Friday, November 24, 2017

226. Middle-class cowardice






The Glory of France

Reflections on Violence by Georges Sorel

p72 [Discussing the social/political arbitration of labor disputes] ...Conciliators stake their vanity on succeeding, and they would be extremely hurt if industrial leaders prevented them from making social peace. The workmen are in a much more favorable position, because the prestige of the peacemakers is very much less with them than with the capitalists... It is noticeable that these proceedings very rarely succeed when the matter is in the hands of workmen who have become rich: literary, moral, or sociological considerations have very little effect upon people born outside the ranks of the middle class.

...In the course of conciliation meetings more than one revolutionary has shown that he aspires to become a member of the middle class, and there are many intelligent people who imagine that socialistic and revolutionary conceptions are only accidents that might be avoided by establishing better relations between the classes... they imagine that harmony would be established if a better social education were given to the citizens.

Or today it would seem that the strategy is to simply uproot and disperse the working class. To destroy, in the name of progress and redevelopment, the community in which they previously thrived.

Capitalists resolve disputes by finally agreeing to terms they had first claimed to be impossible, which leads to, ...the notion of the inexhaustibly of production, which is one of the postulates of the theory of class war in the Socialism of Marx.

p74 Why then speak of social duty?
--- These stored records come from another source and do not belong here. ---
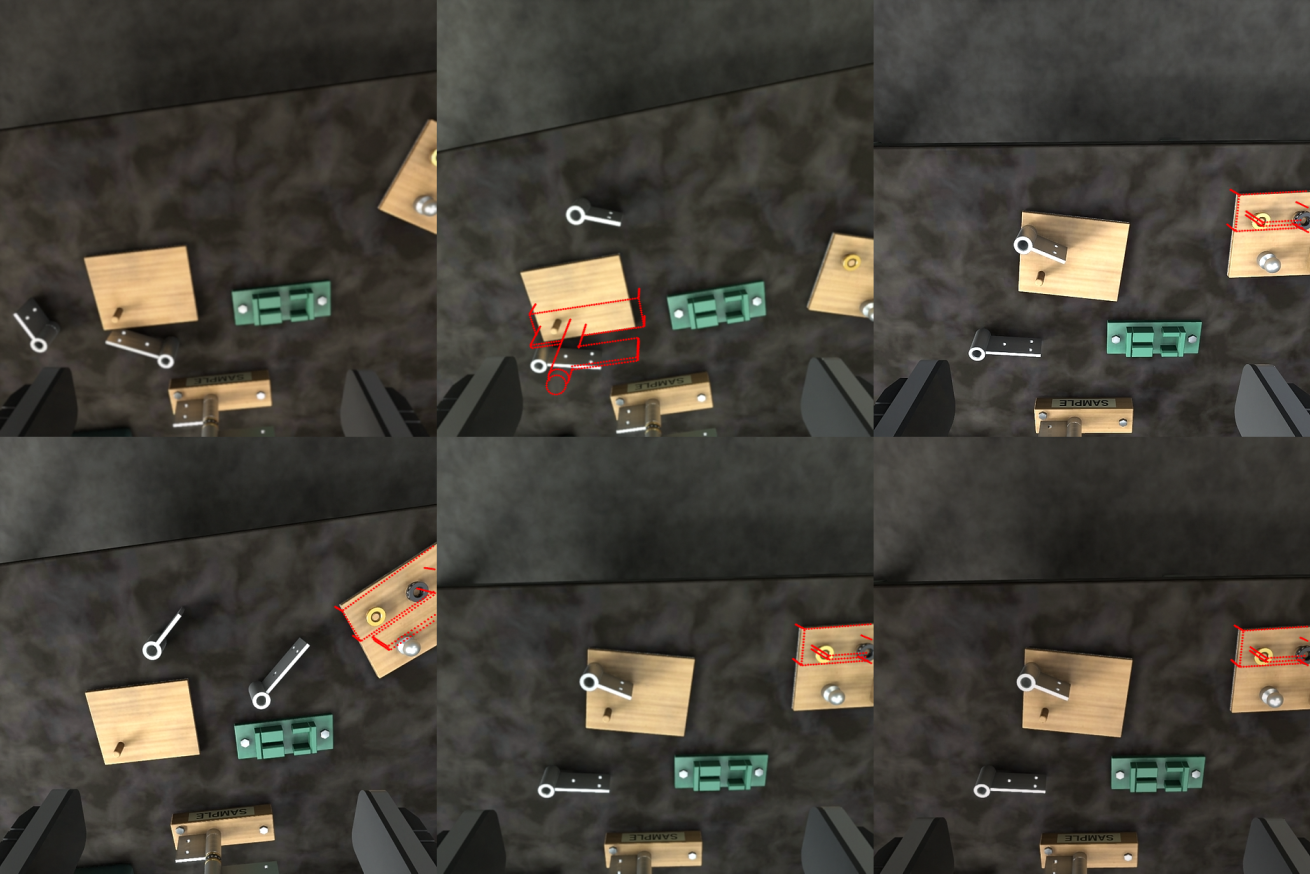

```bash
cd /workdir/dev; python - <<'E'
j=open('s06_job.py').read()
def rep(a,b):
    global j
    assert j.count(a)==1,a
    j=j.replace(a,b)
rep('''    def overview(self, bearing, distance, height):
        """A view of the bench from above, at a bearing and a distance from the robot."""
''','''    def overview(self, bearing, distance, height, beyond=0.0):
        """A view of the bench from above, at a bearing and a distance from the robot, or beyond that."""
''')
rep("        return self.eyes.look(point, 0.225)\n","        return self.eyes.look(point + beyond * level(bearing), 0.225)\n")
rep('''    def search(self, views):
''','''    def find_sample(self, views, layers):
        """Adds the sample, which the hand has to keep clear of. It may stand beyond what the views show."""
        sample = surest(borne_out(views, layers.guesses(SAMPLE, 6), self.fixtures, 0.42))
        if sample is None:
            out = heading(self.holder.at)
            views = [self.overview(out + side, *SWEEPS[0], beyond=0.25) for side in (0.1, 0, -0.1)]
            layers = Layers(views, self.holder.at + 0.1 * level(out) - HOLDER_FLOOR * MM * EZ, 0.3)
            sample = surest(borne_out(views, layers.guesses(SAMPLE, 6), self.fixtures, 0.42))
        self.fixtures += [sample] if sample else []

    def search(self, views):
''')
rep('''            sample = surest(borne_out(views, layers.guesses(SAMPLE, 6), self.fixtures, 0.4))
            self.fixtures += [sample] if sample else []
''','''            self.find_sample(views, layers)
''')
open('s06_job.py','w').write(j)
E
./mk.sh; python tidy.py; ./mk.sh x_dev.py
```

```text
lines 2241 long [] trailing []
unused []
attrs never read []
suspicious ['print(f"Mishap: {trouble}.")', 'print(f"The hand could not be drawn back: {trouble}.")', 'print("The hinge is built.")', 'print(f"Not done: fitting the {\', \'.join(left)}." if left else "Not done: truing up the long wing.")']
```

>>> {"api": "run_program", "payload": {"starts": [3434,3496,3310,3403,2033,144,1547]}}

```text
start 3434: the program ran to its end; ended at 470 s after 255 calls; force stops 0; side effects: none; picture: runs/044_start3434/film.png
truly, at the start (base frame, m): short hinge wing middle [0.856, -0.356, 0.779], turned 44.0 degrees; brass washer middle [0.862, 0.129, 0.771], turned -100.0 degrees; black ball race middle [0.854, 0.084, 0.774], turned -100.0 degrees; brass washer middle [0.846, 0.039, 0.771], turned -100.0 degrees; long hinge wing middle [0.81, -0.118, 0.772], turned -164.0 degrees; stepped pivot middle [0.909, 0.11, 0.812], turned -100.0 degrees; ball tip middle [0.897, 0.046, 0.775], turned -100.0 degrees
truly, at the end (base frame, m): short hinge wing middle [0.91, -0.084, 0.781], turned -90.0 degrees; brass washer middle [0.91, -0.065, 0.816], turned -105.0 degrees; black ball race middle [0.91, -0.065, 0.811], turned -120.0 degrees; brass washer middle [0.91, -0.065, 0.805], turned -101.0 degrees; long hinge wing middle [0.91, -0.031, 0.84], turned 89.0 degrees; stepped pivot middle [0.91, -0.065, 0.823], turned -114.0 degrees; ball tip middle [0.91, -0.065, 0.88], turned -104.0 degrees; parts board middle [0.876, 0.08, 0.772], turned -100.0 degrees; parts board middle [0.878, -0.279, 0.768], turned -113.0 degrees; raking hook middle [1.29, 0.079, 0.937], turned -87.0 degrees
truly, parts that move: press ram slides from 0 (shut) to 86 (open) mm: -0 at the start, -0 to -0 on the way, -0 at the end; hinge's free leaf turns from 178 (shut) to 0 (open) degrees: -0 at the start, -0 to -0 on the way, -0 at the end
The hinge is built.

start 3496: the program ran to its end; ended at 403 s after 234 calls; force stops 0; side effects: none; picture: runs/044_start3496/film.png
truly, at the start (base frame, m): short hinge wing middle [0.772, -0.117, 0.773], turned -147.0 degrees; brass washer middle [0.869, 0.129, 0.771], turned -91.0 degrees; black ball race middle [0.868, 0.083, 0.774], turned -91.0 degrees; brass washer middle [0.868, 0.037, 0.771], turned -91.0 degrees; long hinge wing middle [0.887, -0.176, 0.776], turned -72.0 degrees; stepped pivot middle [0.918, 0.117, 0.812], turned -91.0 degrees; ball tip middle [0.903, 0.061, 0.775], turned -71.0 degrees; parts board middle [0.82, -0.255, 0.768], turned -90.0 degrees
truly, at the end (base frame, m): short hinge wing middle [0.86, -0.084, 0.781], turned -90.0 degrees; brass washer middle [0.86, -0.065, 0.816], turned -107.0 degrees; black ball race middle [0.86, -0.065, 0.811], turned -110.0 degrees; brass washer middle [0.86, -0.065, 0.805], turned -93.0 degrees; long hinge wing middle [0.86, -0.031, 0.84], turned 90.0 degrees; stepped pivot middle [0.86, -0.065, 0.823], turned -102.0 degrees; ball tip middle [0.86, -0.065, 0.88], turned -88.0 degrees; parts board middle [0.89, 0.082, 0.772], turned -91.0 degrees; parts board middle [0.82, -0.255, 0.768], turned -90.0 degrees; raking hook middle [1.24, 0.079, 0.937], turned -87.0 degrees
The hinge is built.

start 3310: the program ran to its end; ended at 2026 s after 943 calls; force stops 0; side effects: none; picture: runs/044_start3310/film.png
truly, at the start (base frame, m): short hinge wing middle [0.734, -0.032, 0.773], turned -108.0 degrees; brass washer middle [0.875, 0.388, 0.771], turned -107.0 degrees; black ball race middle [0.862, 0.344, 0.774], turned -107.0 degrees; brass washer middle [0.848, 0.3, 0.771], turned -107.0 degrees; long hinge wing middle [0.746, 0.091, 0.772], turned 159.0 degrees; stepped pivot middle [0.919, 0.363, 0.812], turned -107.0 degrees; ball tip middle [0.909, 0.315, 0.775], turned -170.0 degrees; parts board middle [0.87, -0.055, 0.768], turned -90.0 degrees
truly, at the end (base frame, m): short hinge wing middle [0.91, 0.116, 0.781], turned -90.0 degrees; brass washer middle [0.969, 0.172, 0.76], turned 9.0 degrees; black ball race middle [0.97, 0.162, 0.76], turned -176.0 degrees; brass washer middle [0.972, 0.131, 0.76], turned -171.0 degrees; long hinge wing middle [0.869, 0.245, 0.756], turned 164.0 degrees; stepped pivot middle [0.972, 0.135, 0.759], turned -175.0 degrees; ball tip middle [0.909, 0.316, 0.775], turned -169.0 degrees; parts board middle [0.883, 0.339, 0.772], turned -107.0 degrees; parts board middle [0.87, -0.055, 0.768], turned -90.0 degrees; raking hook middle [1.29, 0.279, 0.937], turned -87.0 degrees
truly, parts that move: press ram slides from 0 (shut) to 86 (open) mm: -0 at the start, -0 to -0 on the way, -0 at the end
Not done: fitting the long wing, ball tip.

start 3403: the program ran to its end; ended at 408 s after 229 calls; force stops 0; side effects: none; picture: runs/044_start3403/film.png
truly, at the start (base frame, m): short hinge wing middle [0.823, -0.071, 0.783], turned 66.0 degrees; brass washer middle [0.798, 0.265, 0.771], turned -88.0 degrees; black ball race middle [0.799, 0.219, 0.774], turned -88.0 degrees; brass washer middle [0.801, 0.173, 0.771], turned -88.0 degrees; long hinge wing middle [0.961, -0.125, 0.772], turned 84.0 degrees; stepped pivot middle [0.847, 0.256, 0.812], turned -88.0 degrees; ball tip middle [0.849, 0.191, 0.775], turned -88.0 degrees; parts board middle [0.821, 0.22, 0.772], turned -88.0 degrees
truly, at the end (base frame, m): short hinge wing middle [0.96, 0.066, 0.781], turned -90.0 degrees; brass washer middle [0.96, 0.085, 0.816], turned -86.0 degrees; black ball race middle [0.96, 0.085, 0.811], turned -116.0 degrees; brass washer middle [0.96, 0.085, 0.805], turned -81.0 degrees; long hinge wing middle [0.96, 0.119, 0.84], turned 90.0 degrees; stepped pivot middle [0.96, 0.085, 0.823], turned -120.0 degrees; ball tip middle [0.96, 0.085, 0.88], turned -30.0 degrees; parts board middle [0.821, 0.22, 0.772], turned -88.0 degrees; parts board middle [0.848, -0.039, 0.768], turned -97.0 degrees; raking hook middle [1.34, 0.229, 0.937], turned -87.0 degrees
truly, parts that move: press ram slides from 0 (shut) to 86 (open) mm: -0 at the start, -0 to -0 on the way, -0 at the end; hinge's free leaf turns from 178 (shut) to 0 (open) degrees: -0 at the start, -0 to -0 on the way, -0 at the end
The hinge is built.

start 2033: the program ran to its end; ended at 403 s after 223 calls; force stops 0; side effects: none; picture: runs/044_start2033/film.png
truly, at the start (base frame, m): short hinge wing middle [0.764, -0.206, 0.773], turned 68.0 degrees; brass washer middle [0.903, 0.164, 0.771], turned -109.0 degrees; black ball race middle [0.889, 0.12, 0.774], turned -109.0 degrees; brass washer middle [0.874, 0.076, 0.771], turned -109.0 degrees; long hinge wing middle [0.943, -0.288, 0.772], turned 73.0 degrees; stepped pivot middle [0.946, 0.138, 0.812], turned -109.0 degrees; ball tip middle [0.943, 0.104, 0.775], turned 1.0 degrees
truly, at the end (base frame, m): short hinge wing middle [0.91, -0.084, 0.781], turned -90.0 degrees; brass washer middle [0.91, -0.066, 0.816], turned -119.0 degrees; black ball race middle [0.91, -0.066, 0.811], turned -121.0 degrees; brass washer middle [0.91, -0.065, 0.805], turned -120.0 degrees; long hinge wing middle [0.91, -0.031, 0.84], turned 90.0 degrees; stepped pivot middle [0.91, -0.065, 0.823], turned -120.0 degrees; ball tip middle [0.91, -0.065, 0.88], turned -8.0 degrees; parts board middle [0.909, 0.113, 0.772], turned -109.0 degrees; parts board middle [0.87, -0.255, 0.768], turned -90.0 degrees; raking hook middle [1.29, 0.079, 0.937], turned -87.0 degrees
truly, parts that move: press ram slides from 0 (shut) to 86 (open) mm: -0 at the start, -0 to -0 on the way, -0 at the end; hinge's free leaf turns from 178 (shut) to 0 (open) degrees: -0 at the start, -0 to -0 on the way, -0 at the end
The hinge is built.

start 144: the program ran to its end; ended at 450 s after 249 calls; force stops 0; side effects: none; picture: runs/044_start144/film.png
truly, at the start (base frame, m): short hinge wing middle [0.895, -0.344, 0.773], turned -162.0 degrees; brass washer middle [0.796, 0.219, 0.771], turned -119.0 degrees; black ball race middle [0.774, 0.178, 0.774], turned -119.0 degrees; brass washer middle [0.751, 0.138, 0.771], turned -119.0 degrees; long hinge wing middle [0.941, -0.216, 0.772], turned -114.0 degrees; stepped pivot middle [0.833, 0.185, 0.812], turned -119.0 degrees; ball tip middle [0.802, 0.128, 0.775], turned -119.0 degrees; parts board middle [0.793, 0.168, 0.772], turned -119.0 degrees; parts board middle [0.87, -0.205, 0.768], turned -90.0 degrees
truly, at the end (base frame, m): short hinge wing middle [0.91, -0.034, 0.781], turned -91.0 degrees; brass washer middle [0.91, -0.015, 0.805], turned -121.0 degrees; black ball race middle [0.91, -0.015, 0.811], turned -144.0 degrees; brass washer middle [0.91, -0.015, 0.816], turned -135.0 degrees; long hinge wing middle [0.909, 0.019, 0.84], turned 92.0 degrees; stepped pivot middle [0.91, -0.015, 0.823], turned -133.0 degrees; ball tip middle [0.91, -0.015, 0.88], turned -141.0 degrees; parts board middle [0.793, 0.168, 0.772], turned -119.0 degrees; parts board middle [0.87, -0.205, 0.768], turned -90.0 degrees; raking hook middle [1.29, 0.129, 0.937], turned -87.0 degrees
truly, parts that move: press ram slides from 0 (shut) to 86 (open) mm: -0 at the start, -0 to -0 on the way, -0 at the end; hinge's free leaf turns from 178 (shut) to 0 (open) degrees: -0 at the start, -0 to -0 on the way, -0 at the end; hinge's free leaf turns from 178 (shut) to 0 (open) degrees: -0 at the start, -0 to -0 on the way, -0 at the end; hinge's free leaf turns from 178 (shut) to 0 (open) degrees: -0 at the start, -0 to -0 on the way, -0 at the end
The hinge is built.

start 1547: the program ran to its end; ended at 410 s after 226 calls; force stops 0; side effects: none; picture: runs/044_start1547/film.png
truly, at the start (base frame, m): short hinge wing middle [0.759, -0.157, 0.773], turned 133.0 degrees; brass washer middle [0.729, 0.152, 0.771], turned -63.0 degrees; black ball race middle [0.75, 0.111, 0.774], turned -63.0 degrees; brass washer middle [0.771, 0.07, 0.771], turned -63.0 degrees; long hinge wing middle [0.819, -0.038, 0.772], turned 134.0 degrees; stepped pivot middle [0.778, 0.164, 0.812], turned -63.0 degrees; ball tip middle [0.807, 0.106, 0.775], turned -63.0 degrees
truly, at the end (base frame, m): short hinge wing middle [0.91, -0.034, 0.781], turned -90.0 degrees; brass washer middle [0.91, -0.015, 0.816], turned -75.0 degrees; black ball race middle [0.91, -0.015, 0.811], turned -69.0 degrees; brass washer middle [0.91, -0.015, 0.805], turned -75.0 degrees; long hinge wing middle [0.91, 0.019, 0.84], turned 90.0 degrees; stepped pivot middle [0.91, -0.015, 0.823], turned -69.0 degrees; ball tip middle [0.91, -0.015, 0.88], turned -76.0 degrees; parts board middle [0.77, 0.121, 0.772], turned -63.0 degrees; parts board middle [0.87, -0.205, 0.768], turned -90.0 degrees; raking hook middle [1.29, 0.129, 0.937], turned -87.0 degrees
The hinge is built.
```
Duty has some meaning in a society in which all the parts are intimately connected and responsible to one another; but if capitalism is inexhaustible, joint responsibility is no longer founded on economic realities and the workers think they would be dupes if they did not demand all they can obtain; they look upon the employer as an adversary with whom one comes to terms after a war. Social duty no more exists than does international duty.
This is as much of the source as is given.